As I have intimated to the ministers, how could any decent person stay silent if they witnessed sick, terminally ill and dying customers being mistreated, based on the dubious technicality of ambiguous terms in an insurance contract? Could common human decency justify standing by when an accident victim who has become paralysed is told the disability is not severe enough; or when a survivor of abuse is enduring the humiliation of their mental health diagnosis being questioned?
My conscience would not allow me to look the other way if I knew clients did not have the physical or the financial strength to fight for their entitled right. A difficult telephone conversation I had with a client’s treating doctor as the client’s last rites were being performed in the background still haunts me.

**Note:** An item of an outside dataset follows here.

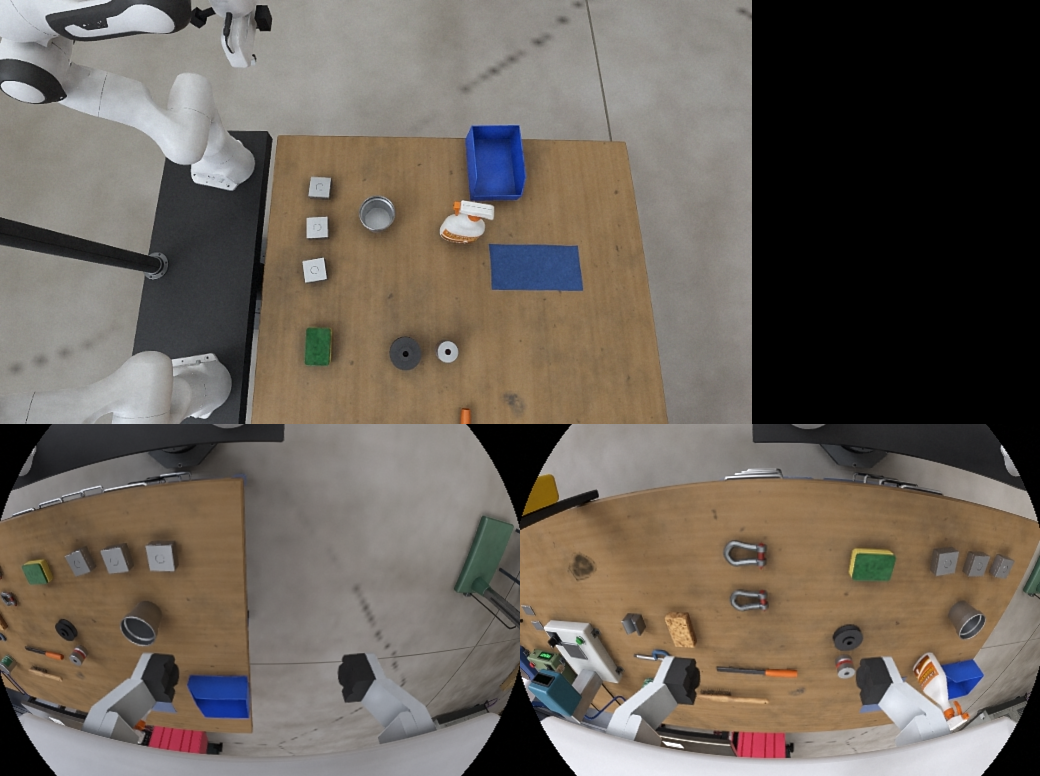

As previously disclosed to parliament, when my pleadings to the board of Comminsure still brought about no change – except, of course, a farcical excuse to find fault against me – I decided it was time to go. When I left, I refused to sign a deed with a gag clause in return for money. I felt it would be accepting blood money. I just wanted to walk away. I told myself that I did my best, and I did what I felt was right. This is why it weighed heavily on my mind when I was later approached by the media to tell my story on television.
I am a private person who does not enjoy being in the spotlight. When I was approached by 4-Corners to do the piece on Comminsure, I had declined numerous times before finally agreeing. It was a difficult decision for me and I did so after much self-reflection.
A big part of what persuaded me was speaking to my family, who helped reaffirm my moral compass, and my Dad’s illness when I was going through the process with the bank. My Dad died not long afterwards and my regret was him not knowing the outcome. While I dismayed having, by circumstance, to keep my grieving process on hold, I was glad that my speaking out brought about social change. This was done with the help and tenacity of Senator John Williams through the parliamentary inquiries into the life insurance industry and into better whistleblower protection. Hopefully someone else can benefit from what I have done.
My legal action was never about financial interests. My primary motivation has always been to ensure that financial and social justice for all Australians remained alive in the public discourse.
I felt that goal had been achieved when the Financial Services Royal Commission (FSRC) was eventually announced. I was comforted by the fact that I may have had some small part to play in that occurring. The FSRC has only begun exploring a few limited areas, yet it has already highlighted the conflict and corruption that is happening in the financial services industry.
While sad to hear the personal stories of victims of the financial institutions, I felt vindicated. It was consistent with the culture that I had foreshadowed. I respected the bravery of the victims who spoke up, especially Fair Work commissioner Donna McKenna. Ms McKenna is, like me, a very private person. She decided to speak up because it was the right thing to do. It made me feel less alone.
The long walk to an ethical utopia in Australia’s financial services industry has still some way to go. But for now, at least my journey in that quest has ended. I can finally now take pause and begin the grieving process of the passing of my Dad. I’ve emerged a little bruised and worse for wear, but as they say, what doesn’t kill you makes you stronger. Fingers crossed.